The cover of "Global Challenges to Democracy"

“Although this topic has received a lot of attention in recent years, we were struck by the lack of a comprehensive, global study that provides a comparative perspective on the dynamics of backsliding across different world regions,” Roberts, the Richard J. Schwartz Professor of Government, told the Cornell Chronicle.

“This book aims to fill that gap by helping scholars understand why democracy is in retreat across so much of the world, but also to recognize the bold and creative ways in which political actors and civil society networks are working to defend democracy and make it more resilient in the future.”


The cover of "The Unmapping"

The Unmapping

Denise Robbins ’12

Robbins’s debut novel is a work of literary speculative fiction; it imagines the chaos that strikes NYC when the city is inexplicably rearranged—leaving its inhabitants bewildered and throwing Gotham into disarray.

“There is no flash of light, no crumbling, no quaking,” says the publisher, Bindery Books, going on to observe: “Each person in New York wakes up on an unfamiliar block when the buildings all switch locations overnight. The power grid has snapped, thousands of residents are missing, and the Empire State Building is on Coney Island—for now. The next night, it happens again.”

The protagonists, Esme and Arjun, are staffers in the city’s emergency management department who are tasked with disaster response as the city continually reshuffles—and thousands of residents (including Esme’s fiancé) go missing.

Now based in her hometown of Madison, WI, Robbins is a CALS alum who spent more than a decade working in climate activism on the East Coast. Her writing has been nominated for the Pushcart Prize and appeared in numerous journals.


Roman Bioarcheology

Elizabeth Bews, MA ’18

Bews recently earned her PhD from the University of South Florida in biological anthropology.

Her co-edited book explores bioarcheology—the study of bones and other remains, found at archaeological sites, that shed light on the people who lived there.

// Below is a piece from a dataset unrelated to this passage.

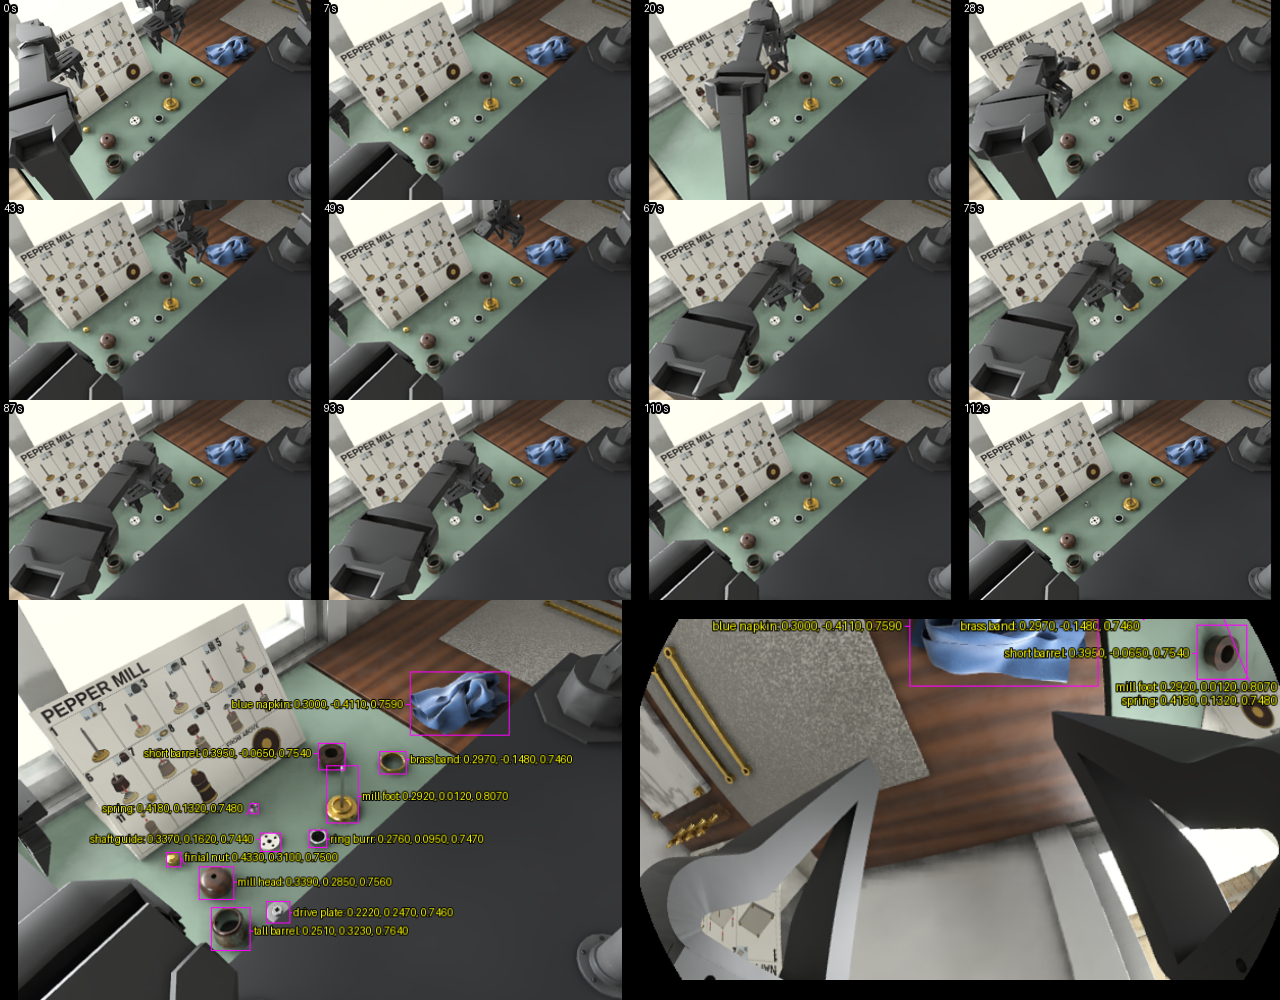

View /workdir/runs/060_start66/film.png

“Research on the Roman Empire has long focused on Rome’s legendary leaders, culture, and conquest,” says the publisher, University of Florida Press.

The cover of "Roman Bioarcheology"

“But at the empire’s peak, tens of millions of ordinary people coexisted in its territories—people who built the structures, wrote the literature, and transformed the landscapes we study today. In Roman Bioarchaeology, researchers use human skeletal remains recovered from throughout the Roman world to portray how individuals lived and died, spanning the empire’s vast geography and 1,000 years of ancient history.”

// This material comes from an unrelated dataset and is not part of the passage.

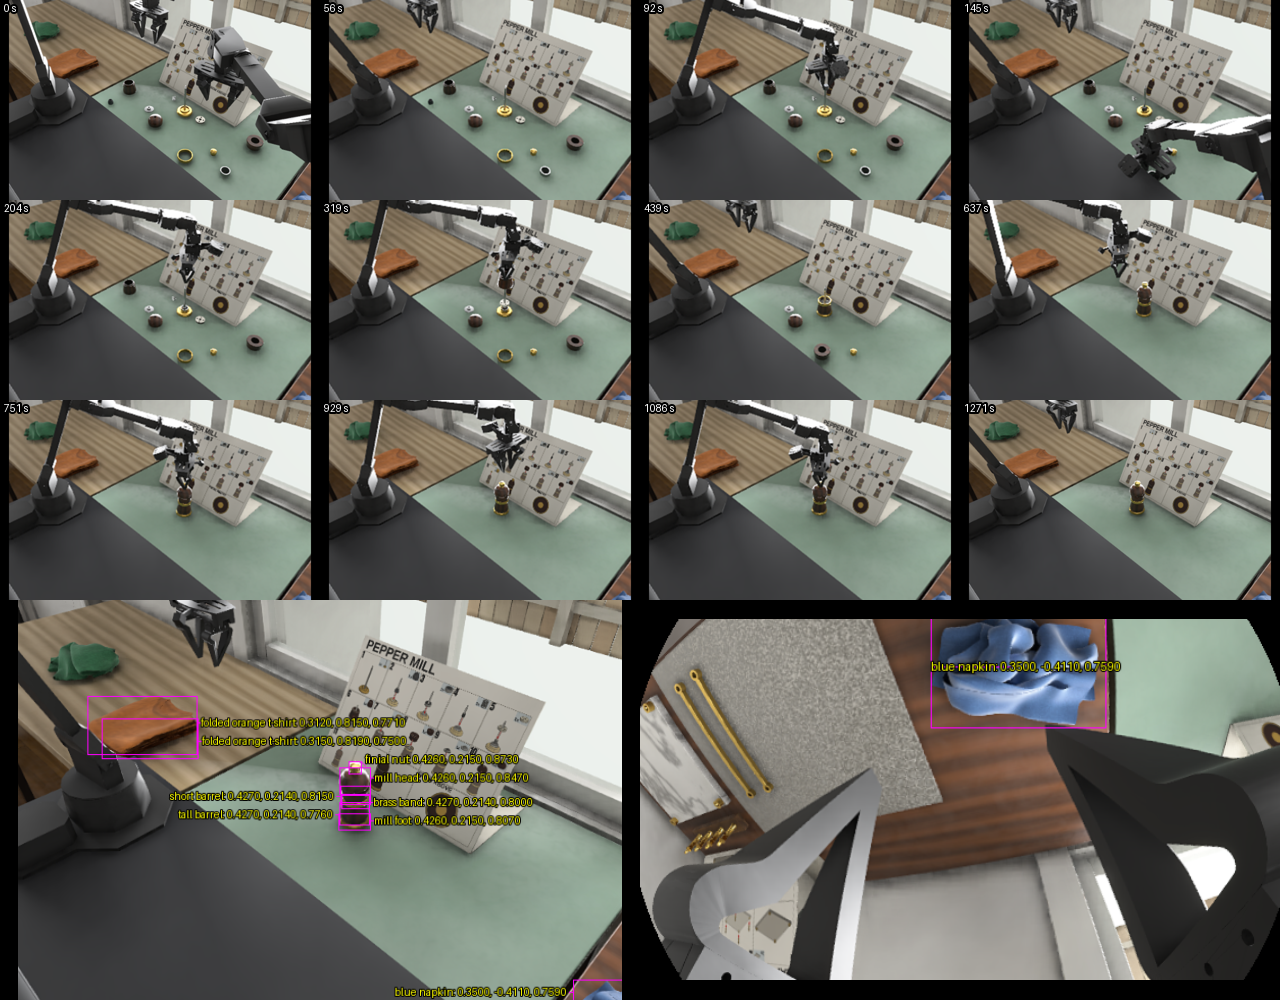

Having earned a master’s in archaeology on the Hill, Bews published the book while still a doctoral student, and is now a visiting assistant professor at the University of Montana.

As she and her co-editor write in their introduction: “Rather than prioritizing objects speaking for others, bioarchaeological perspectives invite the people in the Roman period to speak for themselves.”

Published August 15, 2025


Comments

  1. Irene Hendricks, Class of 1986

    Thank you for this roundup. Just reserved several of these at my library.